Big Rock Point 1: On May 28, 1991, while the reactor was operating at 97%
of full power, the licensee was performing a routine surveillance test of
the emergency core spray (ECS) injection valves. After successfully testing
both injection valves in the primary ECS system and the upstream injection
valve in the backup ECS system, a signal to open the downstream injection
valve was generated. A few seconds after the valve started to open, a
reactor operator at the valve heard a water hammer and observed movement of
the 4-inch piping that continued for several seconds.
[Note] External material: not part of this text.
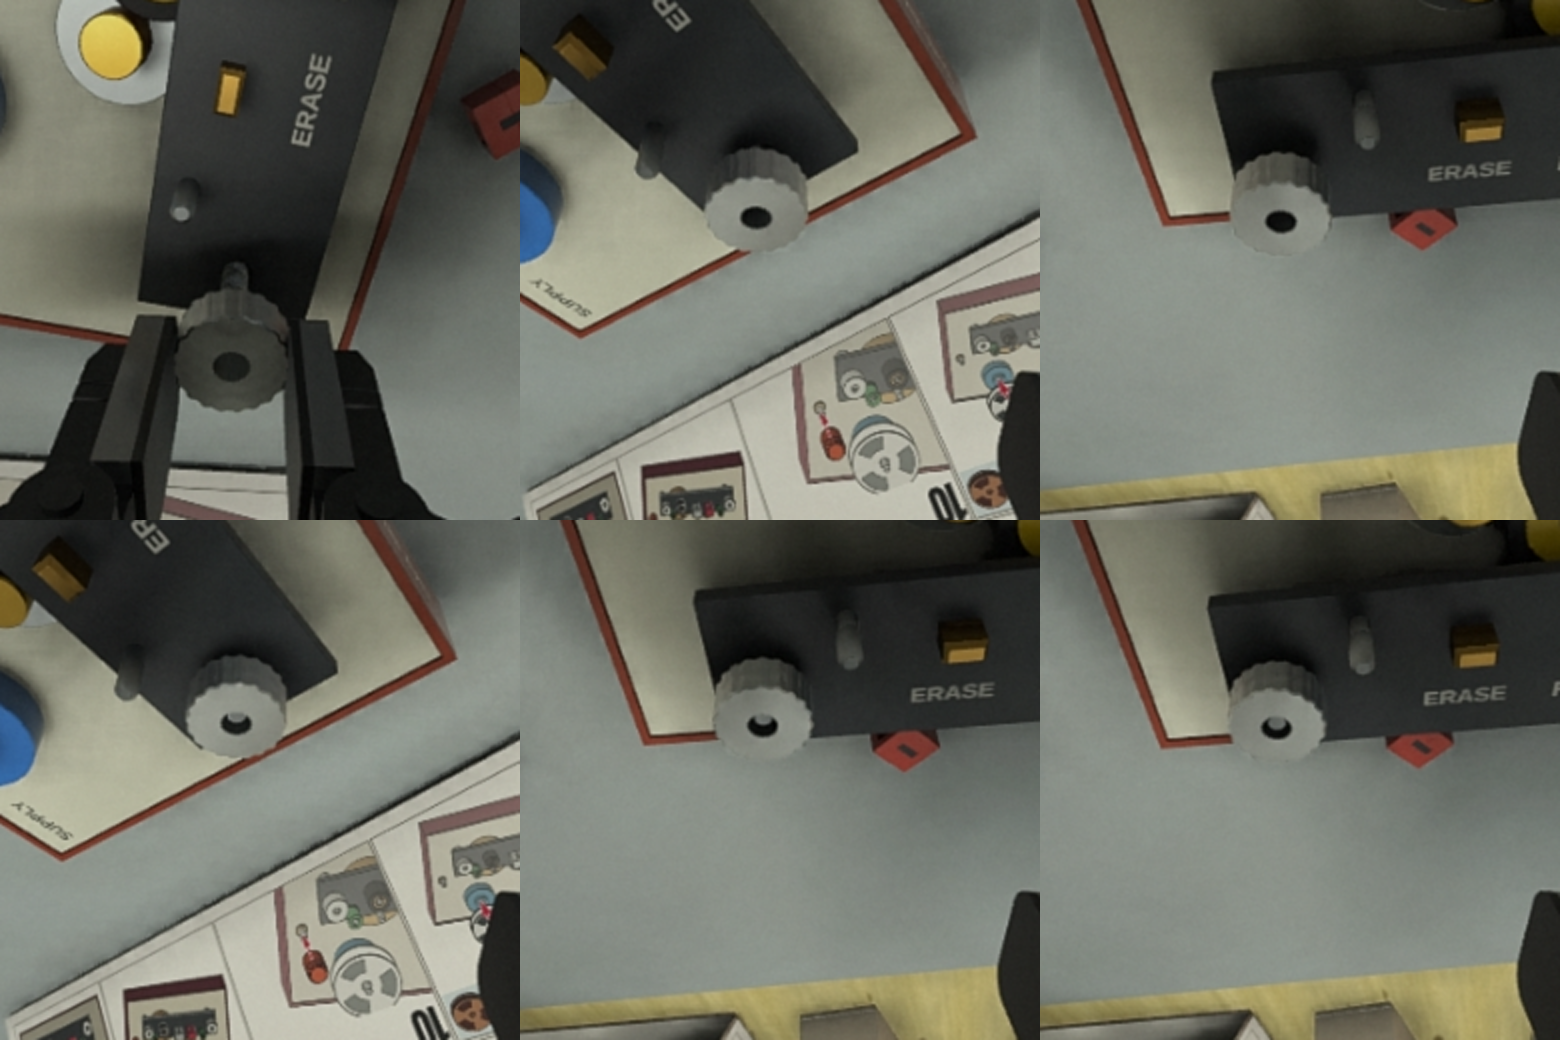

The water hammer bent
one pipe hanger, partially pulled a bolt for another from the wall, and
misaligned or damaged switches attached to the valve operators.
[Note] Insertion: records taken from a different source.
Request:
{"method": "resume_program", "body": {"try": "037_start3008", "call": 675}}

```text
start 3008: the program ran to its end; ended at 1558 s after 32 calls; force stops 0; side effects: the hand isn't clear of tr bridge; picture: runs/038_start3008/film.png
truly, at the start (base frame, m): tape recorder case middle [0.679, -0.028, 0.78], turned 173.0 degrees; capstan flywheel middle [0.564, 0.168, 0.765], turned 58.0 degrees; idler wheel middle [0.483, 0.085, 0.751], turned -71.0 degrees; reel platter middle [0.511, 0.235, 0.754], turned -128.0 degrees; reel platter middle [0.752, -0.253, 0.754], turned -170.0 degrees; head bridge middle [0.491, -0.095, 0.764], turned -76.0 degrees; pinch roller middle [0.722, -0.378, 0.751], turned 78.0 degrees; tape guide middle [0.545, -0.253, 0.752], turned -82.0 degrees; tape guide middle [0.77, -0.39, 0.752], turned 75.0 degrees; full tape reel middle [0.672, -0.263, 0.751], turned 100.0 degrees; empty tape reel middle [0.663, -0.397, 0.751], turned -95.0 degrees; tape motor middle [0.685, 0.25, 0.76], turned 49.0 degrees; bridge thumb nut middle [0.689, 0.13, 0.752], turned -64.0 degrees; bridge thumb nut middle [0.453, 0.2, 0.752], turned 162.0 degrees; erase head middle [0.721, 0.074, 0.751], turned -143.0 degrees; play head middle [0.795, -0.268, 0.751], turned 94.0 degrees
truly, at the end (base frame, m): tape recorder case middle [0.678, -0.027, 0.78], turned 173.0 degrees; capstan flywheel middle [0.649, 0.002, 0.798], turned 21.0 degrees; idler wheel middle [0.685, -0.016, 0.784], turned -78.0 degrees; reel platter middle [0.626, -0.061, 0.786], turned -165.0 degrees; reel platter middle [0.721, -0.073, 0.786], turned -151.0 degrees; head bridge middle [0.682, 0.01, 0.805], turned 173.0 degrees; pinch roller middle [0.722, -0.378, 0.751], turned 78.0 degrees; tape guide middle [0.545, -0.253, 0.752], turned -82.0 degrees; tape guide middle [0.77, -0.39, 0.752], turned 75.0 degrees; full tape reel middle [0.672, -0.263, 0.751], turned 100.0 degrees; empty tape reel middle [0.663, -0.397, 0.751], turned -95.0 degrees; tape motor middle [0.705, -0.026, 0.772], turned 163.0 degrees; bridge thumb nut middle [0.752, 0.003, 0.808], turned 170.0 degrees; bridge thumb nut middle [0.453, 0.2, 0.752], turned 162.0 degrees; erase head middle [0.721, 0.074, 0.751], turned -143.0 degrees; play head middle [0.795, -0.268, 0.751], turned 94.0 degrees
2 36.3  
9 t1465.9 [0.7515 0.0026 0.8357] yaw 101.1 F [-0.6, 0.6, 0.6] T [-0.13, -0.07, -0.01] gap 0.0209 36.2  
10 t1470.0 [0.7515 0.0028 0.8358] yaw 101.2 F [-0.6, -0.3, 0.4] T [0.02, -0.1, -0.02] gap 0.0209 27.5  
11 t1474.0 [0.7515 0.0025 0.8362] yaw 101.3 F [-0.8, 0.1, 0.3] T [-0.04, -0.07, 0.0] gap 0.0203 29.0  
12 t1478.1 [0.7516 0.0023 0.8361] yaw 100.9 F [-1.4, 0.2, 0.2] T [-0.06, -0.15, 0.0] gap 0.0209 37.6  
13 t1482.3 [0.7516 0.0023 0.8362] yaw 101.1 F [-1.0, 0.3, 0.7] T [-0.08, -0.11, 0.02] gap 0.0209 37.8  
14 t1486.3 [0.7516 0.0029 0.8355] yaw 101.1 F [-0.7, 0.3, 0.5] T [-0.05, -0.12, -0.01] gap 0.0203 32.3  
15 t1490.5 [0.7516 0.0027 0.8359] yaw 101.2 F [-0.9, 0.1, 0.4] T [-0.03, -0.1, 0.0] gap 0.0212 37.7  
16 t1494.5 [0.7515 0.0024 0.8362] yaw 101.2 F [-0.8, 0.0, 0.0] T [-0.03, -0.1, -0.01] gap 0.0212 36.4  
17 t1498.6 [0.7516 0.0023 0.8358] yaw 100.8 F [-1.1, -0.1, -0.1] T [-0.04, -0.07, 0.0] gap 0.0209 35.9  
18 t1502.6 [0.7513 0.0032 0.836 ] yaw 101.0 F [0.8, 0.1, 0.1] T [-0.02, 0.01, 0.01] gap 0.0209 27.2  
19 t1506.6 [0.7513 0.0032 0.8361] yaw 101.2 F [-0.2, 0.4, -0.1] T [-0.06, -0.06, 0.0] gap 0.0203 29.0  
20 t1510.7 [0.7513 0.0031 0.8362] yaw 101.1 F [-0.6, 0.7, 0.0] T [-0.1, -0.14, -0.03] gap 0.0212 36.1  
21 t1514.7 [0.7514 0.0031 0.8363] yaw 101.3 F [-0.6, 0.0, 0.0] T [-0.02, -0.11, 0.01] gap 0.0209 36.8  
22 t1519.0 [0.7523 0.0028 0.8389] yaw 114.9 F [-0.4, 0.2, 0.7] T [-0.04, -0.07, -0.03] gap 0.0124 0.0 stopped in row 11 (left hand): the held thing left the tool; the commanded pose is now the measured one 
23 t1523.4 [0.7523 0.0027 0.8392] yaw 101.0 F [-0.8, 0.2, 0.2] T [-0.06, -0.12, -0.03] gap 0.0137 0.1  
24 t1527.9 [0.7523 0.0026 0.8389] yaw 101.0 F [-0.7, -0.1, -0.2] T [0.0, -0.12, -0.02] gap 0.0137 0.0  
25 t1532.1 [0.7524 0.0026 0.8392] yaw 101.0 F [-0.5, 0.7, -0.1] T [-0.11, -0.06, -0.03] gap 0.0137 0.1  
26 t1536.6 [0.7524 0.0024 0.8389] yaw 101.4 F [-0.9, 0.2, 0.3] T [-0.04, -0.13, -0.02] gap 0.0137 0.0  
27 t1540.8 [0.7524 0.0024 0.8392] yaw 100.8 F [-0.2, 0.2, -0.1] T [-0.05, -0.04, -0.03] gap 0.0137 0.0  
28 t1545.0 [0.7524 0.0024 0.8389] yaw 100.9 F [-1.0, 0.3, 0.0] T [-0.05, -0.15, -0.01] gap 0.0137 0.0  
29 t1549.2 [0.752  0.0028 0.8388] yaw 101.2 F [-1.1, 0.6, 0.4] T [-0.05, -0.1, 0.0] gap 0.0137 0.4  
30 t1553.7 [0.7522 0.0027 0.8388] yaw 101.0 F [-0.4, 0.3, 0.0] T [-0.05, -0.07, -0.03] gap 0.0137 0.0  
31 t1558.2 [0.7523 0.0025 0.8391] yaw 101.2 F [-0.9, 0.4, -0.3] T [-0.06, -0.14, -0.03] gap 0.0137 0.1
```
The backup ECS system is intended to deliver water from the fire suppression
system at 150 psi to the reactor vessel after it has been depressurized
following a loss of coolant accident. Fire water would be delivered to a
nozzle located within the reactor vessel. The elevation of this nozzle is
slightly higher than the elevation of the nozzles for the piping which
connects the reactor vessel to the steam drum. The length of backup ECS
piping from where it penetrates the head of the reactor vessel to the
nearest injection valve is approximately 60 feet. This piping is routed
horizontally and vertically upwards. An 18-foot section of horizontal
piping has a rise in excess of 4 inches in the downstream direction and thus
acts as a water trap. The upstream side of the injection valve nearest to
the reactor vessel connects to a short pipe spool, a check valve, another
short pipe spool, and the upstream injection valve. A short length of
1-inch pipe connects to the bottom of the upstream spool and terminates at a
blind flange with an eighth-inch hole. The pipe serves to demonstrate that
the check valve is not leaking.
The backup ECS piping normally contains noncondensible gases and saturated
steam and water at 1350 psi. The relative concentrations of these
constituents depend on the temperature distribution in the piping, the
length of time that the reactor has been at power, and the number of
surveillance tests that have been performed since the last startup. On May
28, 1991, conditions in the pipe led to acceleration of a slug of water that
struck the gate of the downstream injection valve as it was opening during
the surveillance test. The impact was great enough to leave imprints of the
valve seats on both sides of the gate and to cause some cracking of the
gate. Leakage of the valve prior to the event and consequent steam cutting
of the upstream side of the gate and seat may have contributed to the event.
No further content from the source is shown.